Example 1: Material Orientation 

Rotating material properties from local to global coordinates:

import simcoon as smc
import numpy as np

# Define orthotropic stiffness in material coordinates
L_local = smc.L_ortho([E1, E2, E3, nu12, nu13, nu23, G12, G13, G23], "EnuG")

# Material orientation: Euler angles (radians)
psi, theta, phi = 0.5, 0.3, 0.7

# Using Rotation class
r = smc.Rotation.from_euler('ZXZ', [psi, theta, phi])
L_global = r.apply_stiffness(L_local)

Example 2: Stress Transformation 

Transforming stress from global to local coordinates:

import simcoon as smc
import numpy as np

# Stress in global coordinates (Voigt notation)
sigma_global = np.array([100.0, 50.0, 25.0, 10.0, 5.0, 2.0])

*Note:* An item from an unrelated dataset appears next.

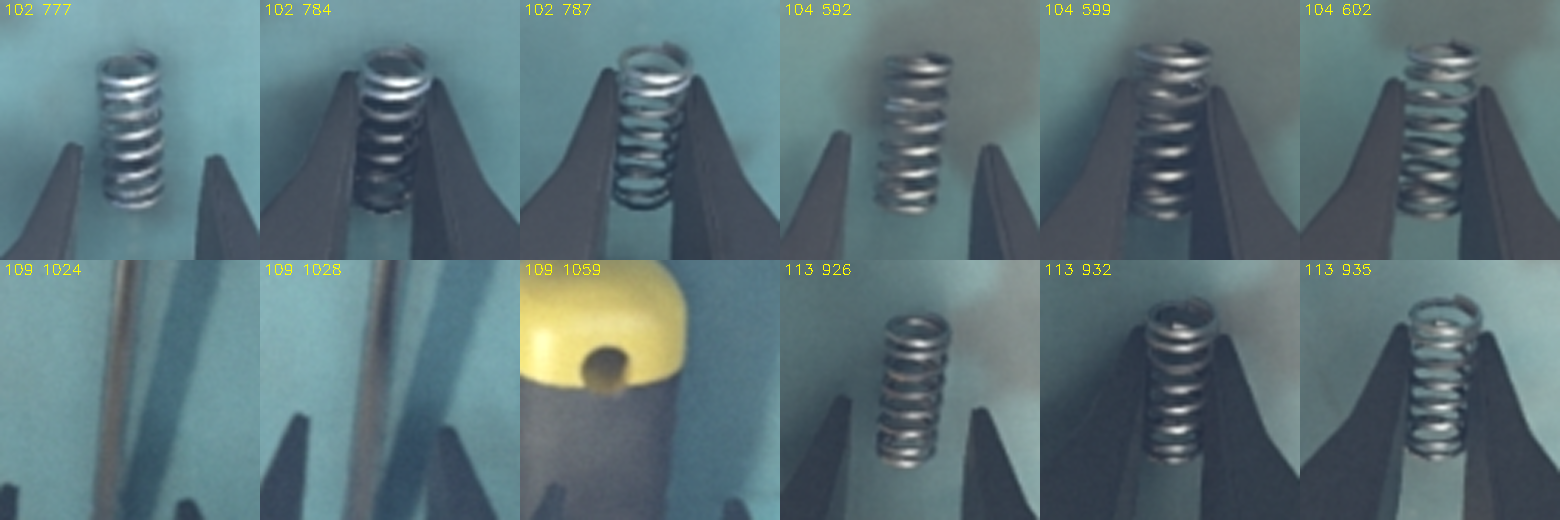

# Create rotation from orientation
r = smc.Rotation.from_euler('ZXZ', [0.5, 0.3, 0.7])

# Transform to local coordinates (inverse rotation)
sigma_local = r.inv().apply_stress(sigma_global)

Example 3: Rotation Composition 

Combining multiple rotations:

#include <simcoon/Simulation/Maths/rotation.hpp>

using namespace simcoon;

// First rotation: 45° around z-axis
Rotation r1 = Rotation::from_axis_angle(M_PI/4, 3);

// Second rotation: 30° around x-axis
Rotation r2 = Rotation::from_axis_angle(M_PI/6, 1);

// Combined rotation: apply r1 first, then r2
Rotation r_combined = r2 * r1;

// Apply to vector
arma::vec::fixed<3> v = {1, 0, 0};
arma::vec::fixed<3> v_rot = r_combined.apply(v);

// This is equivalent to:
arma::vec::fixed<3> v_rot2 = r2.apply(r1.apply(v));

Example 4: Interpolating Orientations 

Smooth interpolation between two orientations using SLERP:

import simcoon as smc
import numpy as np
from scipy.spatial.transform import Slerp

# Start and end orientations
r_start = smc.Rotation.identity()
r_end = smc.Rotation.from_euler('ZXZ', [np.pi/2, np.pi/4, 0])

# Interpolate at 10 steps
key_rots = smc.Rotation.concatenate([r_start, r_end])
slerp = Slerp([0, 1], key_rots)
for t in np.linspace(0, 1, 10):
    r_t = slerp(t)
    R = r_t.as_matrix()
    print(f"t={t:.1f}: angle={np.degrees(r_t.magnitude()):.1f}°")

Theory 

Quaternion Representation 

The Rotation class uses unit quaternions in scalar-last convention:

\[q = [q_x, q_y, q_z, q_w] = [\mathbf{v}, w]\]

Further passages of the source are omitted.